And btw there is another problem with this that involves entropy. The healing meant that entropy decreased (greater organization and order was restored to the diseased parts), which is impossible for a closed system represented by the patient and which we can never hope to achieve with a tricorder type method involving no physical manipulation of any type (and that includes chemical and biological reactions). Now, your opinion, that miracles are simply a so far unknown aspect of natural law, is of course similar to what St. Augustine and Spinoza believed in the middle ages, but they did not know much about tricorders and entropy.
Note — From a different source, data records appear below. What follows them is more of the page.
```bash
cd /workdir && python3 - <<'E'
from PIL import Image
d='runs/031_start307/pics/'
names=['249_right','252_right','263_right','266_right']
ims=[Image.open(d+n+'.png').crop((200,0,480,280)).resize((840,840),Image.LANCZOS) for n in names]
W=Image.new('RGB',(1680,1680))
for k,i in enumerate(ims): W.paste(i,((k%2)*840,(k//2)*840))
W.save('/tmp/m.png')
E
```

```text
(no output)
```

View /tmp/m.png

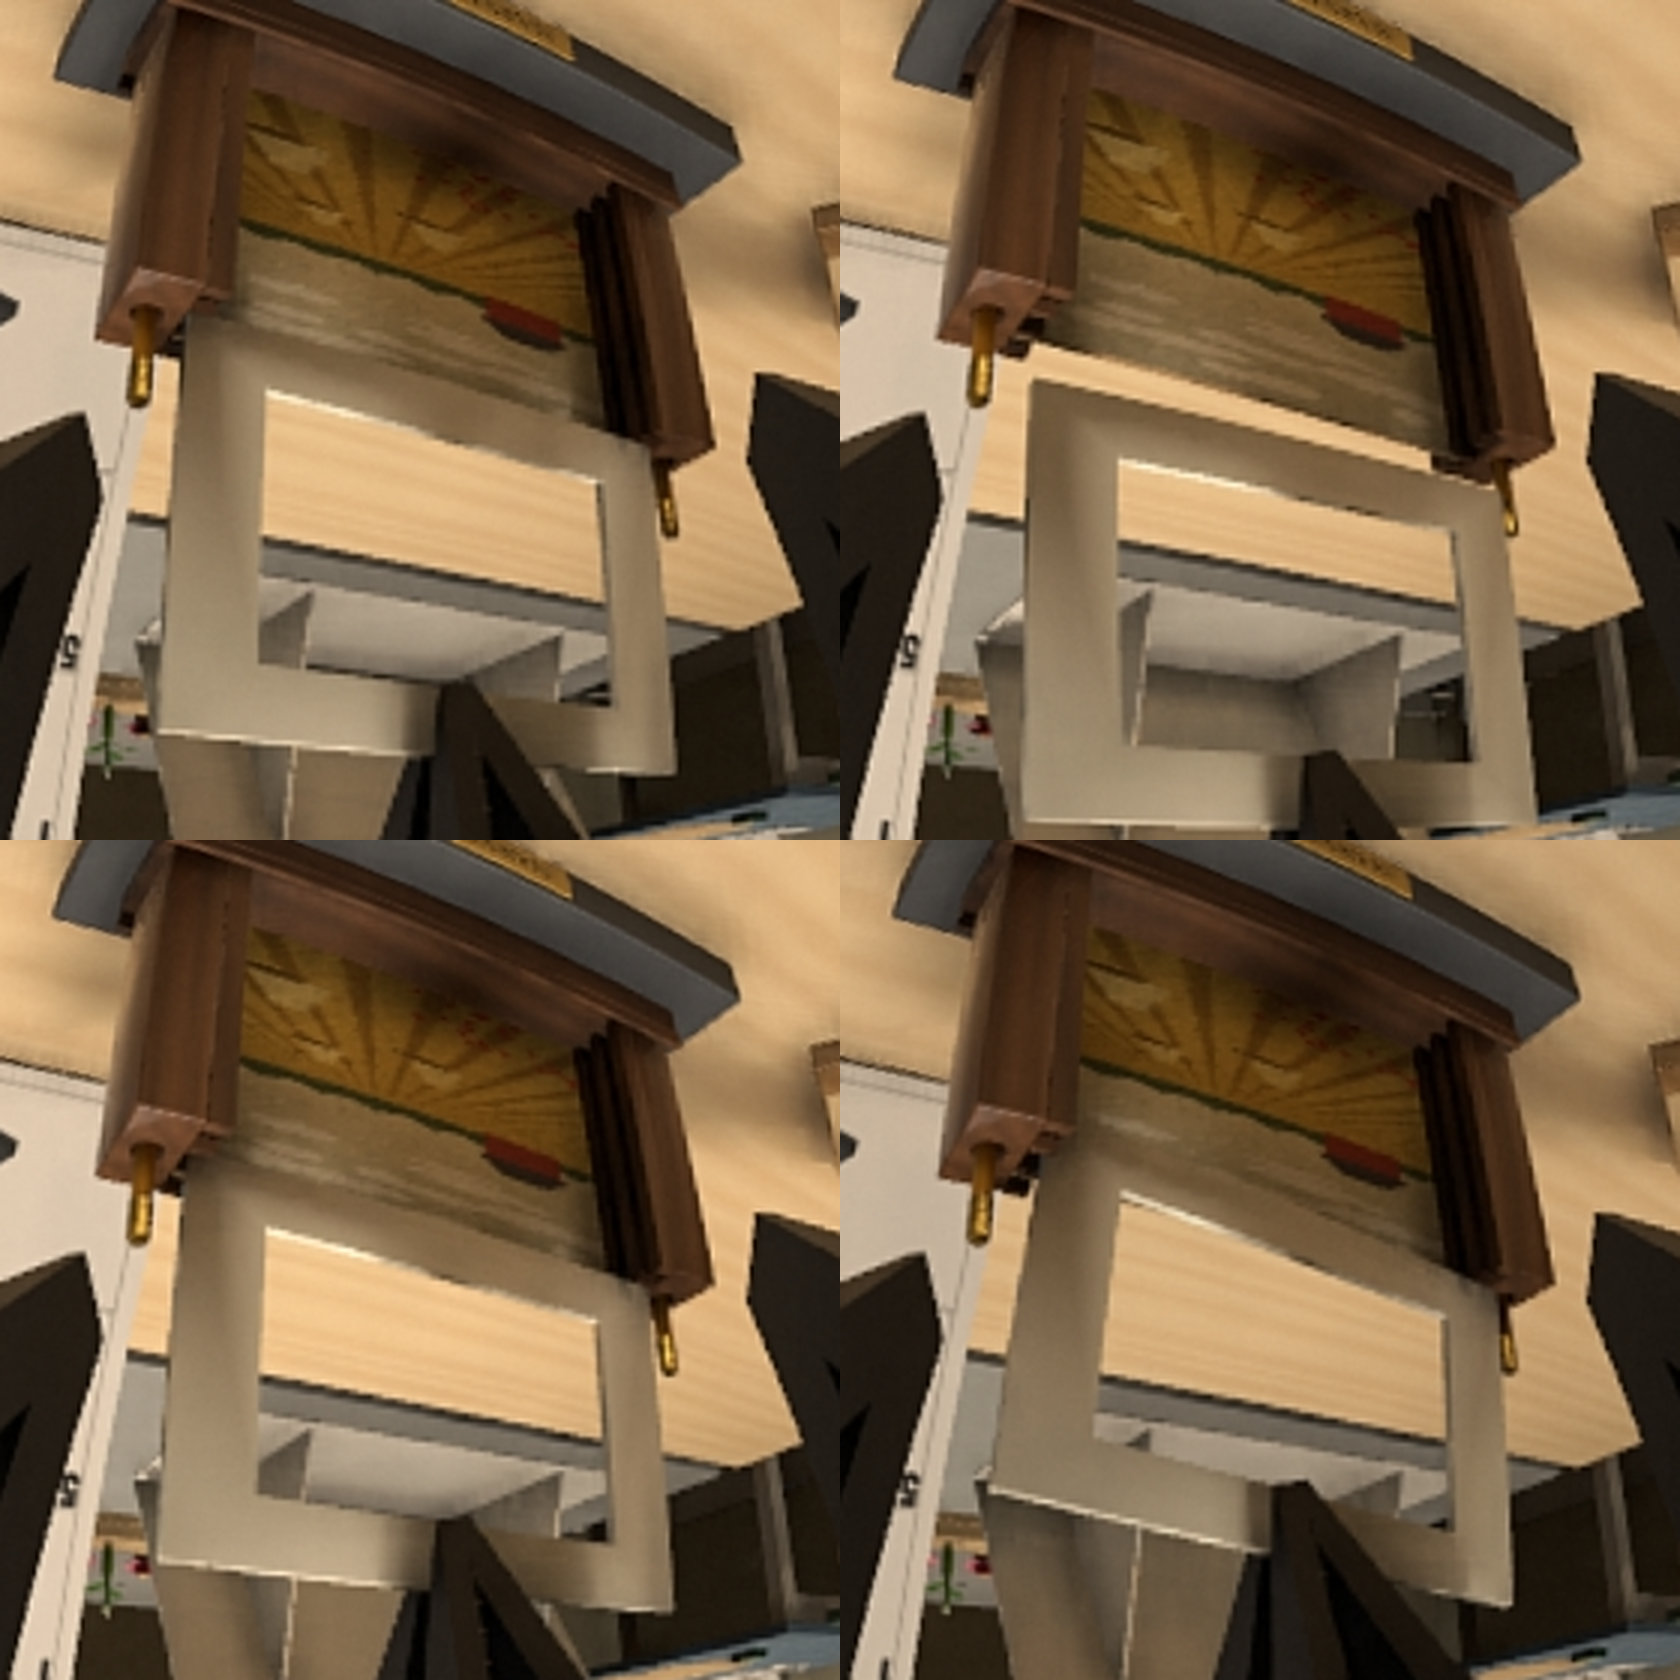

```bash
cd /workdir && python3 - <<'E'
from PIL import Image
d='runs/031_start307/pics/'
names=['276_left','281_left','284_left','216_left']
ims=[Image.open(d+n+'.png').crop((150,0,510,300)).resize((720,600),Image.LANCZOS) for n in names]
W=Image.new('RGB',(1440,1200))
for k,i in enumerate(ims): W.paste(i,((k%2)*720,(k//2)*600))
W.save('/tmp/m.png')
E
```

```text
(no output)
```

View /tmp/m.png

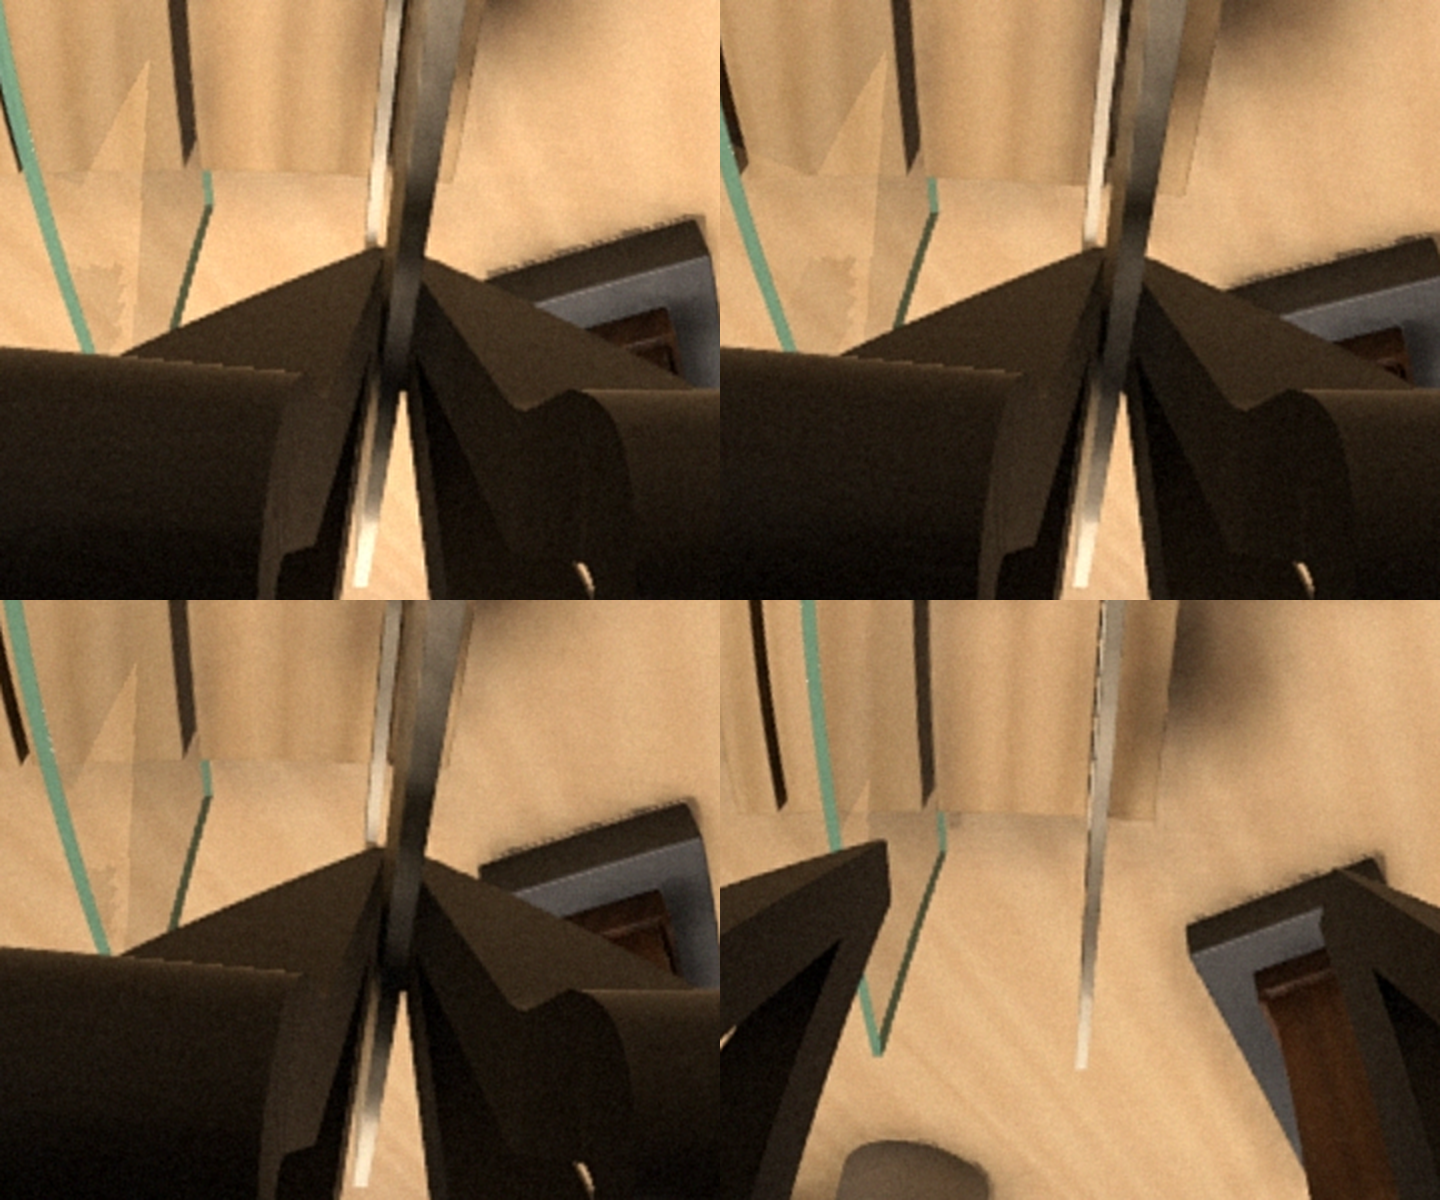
Thus, the probability that a healing incidence like this occurs is pretty much zero and to suggest that a supernatural ID type of intervention took place is practically the only alternative.

Now, please note that the Catholic church basically agrees with your Augustine/Spinoza explanation that things happening in nature, even when miraculous are still within nature, not necessarily against it. They break miracles down into different types and only one of those involves breaking natural law. But all of the types involve supernatural ID intervention. Of course, we do not know which type was used here.

Let me buttress my argument a little more by proposing a hypothetical situation. Assume that there are continually miracles and miraculous events happening apparently through the agency of a number of people (seers, who were preselected) in the same locale over a period of 30 years. There are thousands to tens of thousands of witnesses (not all given to mass hallucinations) who have witnessed these miracles, which are not only medical in nature but involve near levitation, etc.. The miracles are produced by a representative of the ID (intelligent designer) often through the agency of the seers (let's call the representative the blessed Virgin Mary, who appears to the seers as an apparition only they can see). The Blessed mother will appear on a daily, weekly, monthly, yearly basis depending on the seer and the elapsed number of years since the apparitions began. She will provide consistent messages to the world, and private ones for the seers, that have been recorded for 30 years, thoroughly analyzed for content and published in books and on the internet web site. One hallmark is, that each appearance of the Blessed Mother to the seers is always preceded by a rapid succession of three bright flashes of light visible to all people assembled (to all thousands if outdoors).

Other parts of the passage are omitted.